Dans la nouvelle province élargie de Bujumbura, la pénurie d’eau potable plonge les habitants dans une détresse croissante. Face à la recrudescence de l’épidémie du choléra, la crise actuelle trouble ainsi la gestion de l’hygiène et de l’assainissement dans les zones surtout touchées.

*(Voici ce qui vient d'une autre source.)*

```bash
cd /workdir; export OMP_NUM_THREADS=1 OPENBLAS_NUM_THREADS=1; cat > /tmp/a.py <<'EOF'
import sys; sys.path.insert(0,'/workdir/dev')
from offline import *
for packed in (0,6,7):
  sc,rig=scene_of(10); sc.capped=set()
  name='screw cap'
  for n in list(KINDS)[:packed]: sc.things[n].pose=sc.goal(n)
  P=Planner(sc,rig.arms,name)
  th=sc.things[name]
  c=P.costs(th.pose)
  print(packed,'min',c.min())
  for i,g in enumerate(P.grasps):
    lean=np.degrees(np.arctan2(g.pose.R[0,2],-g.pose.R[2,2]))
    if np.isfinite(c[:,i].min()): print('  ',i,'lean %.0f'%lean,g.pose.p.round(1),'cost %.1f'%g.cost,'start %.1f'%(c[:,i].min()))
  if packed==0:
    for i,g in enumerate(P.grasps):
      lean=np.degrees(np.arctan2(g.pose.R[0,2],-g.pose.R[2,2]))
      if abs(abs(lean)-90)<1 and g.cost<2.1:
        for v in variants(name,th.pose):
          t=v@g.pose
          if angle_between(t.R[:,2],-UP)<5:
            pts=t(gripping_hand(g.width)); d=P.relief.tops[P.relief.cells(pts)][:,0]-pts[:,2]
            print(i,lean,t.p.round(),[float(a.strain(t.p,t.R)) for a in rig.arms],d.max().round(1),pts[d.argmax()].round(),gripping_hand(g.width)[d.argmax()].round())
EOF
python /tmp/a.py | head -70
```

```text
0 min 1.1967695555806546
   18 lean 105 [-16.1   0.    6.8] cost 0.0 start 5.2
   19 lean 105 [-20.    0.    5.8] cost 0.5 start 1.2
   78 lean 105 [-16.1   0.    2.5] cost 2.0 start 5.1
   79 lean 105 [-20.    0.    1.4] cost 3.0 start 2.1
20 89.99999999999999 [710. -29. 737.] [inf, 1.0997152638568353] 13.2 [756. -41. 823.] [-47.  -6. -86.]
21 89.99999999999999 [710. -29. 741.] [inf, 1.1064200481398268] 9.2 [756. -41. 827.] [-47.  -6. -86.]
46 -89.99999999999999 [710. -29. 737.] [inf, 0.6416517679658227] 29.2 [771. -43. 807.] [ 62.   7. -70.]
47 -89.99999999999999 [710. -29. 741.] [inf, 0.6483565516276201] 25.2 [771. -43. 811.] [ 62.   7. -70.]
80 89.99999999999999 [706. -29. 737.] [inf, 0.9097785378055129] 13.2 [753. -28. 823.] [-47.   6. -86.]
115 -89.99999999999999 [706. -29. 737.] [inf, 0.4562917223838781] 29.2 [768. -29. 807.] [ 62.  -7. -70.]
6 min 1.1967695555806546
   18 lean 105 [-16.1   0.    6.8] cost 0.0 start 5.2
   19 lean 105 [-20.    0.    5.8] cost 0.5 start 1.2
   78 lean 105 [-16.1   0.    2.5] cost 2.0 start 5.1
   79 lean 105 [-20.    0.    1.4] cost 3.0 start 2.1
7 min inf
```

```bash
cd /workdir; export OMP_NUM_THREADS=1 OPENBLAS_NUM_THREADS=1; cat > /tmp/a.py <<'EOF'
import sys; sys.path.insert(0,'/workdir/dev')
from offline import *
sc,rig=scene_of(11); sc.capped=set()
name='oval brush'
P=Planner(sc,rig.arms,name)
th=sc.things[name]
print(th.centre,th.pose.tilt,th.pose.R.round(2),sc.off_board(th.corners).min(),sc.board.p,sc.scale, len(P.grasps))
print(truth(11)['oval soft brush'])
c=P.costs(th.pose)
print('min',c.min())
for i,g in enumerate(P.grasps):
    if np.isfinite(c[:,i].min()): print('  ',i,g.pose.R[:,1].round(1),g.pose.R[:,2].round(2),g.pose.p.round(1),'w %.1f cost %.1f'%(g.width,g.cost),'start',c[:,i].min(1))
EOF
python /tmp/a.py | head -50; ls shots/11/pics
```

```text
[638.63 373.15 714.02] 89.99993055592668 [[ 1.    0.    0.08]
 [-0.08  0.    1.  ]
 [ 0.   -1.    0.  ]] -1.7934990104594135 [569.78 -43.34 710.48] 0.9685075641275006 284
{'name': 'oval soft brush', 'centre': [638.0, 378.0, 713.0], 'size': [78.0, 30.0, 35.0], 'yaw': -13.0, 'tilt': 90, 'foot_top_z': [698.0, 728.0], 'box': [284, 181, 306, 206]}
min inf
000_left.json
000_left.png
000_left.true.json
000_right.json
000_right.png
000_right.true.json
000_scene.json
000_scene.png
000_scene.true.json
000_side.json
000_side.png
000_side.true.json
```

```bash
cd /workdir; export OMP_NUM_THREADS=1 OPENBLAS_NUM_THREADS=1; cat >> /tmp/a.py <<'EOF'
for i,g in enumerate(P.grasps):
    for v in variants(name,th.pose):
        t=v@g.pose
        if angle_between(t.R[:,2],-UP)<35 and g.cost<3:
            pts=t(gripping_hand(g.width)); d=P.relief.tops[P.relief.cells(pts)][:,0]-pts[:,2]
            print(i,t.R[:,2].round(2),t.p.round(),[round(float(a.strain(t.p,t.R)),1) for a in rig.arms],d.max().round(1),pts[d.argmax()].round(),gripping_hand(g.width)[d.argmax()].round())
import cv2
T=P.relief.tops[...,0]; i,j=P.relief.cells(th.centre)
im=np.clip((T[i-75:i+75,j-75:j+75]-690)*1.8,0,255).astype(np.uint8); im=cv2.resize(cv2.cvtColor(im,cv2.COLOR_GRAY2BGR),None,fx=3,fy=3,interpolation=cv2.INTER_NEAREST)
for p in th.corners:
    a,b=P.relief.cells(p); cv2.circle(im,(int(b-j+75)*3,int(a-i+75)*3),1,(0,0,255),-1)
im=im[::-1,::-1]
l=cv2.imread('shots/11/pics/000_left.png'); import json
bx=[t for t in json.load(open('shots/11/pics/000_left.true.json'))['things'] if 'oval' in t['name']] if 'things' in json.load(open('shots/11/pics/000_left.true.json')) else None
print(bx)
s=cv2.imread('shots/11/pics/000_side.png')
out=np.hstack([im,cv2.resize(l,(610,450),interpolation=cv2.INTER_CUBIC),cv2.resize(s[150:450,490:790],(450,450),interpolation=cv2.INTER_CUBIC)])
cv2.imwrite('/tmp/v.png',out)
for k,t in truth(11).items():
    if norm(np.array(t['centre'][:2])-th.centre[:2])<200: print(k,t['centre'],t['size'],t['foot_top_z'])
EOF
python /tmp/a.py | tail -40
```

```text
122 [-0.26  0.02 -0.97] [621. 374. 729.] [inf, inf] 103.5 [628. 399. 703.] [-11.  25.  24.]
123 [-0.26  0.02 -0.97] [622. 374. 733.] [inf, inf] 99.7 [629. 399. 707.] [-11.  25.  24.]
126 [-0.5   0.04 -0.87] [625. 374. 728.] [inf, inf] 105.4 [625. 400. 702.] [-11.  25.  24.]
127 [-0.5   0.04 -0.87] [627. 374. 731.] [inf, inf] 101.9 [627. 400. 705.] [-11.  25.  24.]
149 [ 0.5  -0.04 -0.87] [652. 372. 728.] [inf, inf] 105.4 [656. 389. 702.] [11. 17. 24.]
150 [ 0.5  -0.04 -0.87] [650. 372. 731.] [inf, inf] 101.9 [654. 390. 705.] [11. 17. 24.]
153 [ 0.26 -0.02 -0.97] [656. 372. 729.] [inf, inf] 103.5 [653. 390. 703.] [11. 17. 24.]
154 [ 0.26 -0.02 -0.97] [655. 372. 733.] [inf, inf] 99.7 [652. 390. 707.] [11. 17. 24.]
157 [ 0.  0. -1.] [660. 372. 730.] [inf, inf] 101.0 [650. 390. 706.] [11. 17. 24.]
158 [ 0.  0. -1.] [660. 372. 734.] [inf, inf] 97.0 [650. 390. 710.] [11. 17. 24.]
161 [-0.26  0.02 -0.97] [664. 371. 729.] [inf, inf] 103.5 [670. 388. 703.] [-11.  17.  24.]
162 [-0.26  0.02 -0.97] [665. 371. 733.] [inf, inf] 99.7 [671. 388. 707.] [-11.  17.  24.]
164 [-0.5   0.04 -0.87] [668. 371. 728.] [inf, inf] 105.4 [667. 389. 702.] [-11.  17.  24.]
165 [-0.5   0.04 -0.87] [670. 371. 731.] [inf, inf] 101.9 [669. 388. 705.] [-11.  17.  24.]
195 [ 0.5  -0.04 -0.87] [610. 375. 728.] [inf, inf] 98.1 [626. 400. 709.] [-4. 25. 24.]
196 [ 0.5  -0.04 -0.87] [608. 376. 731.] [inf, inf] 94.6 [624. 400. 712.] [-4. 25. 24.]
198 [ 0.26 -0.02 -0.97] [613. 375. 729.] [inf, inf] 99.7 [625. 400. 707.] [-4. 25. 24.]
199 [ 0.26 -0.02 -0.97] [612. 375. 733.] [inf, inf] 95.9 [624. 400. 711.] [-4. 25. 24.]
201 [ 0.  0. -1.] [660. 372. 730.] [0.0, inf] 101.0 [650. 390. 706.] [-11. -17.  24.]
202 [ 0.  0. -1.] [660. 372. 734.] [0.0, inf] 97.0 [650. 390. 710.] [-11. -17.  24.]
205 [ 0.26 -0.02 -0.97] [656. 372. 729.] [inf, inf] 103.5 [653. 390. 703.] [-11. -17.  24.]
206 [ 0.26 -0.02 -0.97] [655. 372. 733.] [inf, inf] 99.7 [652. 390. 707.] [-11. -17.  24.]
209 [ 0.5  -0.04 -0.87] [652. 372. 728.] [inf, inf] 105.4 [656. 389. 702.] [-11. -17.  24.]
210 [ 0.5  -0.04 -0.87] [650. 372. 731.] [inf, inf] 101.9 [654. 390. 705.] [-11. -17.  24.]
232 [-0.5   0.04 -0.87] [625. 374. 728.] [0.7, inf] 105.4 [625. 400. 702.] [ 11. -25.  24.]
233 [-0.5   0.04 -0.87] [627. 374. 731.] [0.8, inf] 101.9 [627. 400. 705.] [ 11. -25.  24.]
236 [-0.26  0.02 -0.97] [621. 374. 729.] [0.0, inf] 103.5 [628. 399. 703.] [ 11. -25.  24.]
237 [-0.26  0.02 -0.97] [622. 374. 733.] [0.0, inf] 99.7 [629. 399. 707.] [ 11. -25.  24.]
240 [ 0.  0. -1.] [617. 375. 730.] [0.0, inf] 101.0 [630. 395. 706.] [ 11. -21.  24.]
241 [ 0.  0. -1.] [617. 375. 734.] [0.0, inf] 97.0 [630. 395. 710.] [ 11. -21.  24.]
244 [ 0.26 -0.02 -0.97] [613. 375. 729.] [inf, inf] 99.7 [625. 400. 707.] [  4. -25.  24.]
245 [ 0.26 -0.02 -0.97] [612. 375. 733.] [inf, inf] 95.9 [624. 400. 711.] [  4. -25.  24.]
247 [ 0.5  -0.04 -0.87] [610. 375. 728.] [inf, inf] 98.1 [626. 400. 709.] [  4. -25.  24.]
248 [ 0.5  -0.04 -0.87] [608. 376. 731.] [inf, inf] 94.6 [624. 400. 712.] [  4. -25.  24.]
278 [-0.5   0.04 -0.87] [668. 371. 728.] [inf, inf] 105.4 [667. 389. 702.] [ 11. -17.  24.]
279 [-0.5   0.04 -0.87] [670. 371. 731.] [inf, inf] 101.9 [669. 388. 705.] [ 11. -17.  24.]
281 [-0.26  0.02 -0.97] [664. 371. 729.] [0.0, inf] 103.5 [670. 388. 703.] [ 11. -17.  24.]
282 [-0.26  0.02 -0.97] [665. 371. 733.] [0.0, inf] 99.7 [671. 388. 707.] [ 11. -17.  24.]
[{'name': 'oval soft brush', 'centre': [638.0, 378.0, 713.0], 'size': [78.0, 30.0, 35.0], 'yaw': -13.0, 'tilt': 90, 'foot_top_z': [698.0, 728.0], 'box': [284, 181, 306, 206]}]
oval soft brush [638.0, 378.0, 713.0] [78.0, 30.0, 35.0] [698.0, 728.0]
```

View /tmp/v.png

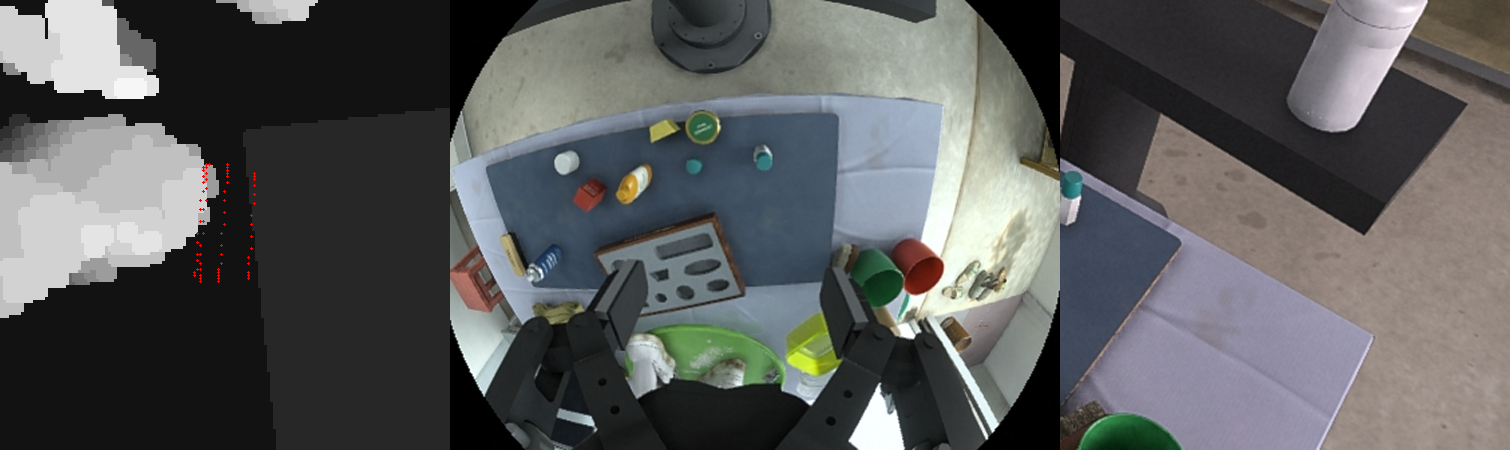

Depuis plusieurs mois, les robinets de nombreux quartiers de Bujumbura sont à sec. Certains citadins vivent au rythme des bidons jaunes et des longues files d’attente. L’eau, devenue rare, est désormais un luxe : « Cela fait 2 mois que nous n’avons pas vu une goutte d’eau au robinet. Je dois marcher deux heures pour trouver un point de collecte. Et encore, il faut payer 1.000 BIF par bidon, pour transporter sur le vélo. », témoigne Marie*, une mère habitant au quartier Gatunguru
« Nous utilisons l’eau provenant des tuyaux souterrains acheminés depuis les montagnes, ou ceux de l’unique réservoir-tank. Tu dois être courageux et rapide pour en tirer une petite quantité d’eau, car l’affluence est trop rude. », confie Eloge*, habitant le même quartier
Une pénurie qui dure et qui inquiète
Le manque d’eau compromet gravement l’hygiène domestique. Dans un contexte où le choléra refait surface, les citadins craignent pour leur santé : « Impossible de se laver les mains correctement. Même les toilettes ne sont plus nettoyées comme il faut. On vit dans la peur constante de tomber malade », pointe Georges*, habitant le quartier Bukirasazi, de la zone Kinama
« Qu’on nous apporte de l’eau pour que nous puissions nous laver, car on ne peut pas garder une bonne hygiène sans eau. Actuellement, nous sommes contraints de puiser l’eau dans les caniveaux pour faire le lavage ou la vaisselle. », regrette Aline*, habitant Bukirasazi
Pour cette population, le danger des maladies des mains sales rôde au quotidien, d’autant plus que certains affirment être incapables de suivre convenablement les mesures d’hygiène : « Dans ce contexte, il est impossible de se protéger contre l’épidémie de Choléra. Nous savons qu’elle est dans notre mur, mais comment faire face sans avoir l’eau potable ? Nous demandons l’Etat à faire de tout son possible pour disponibiliser l’eau afin de limiter les dégâts. »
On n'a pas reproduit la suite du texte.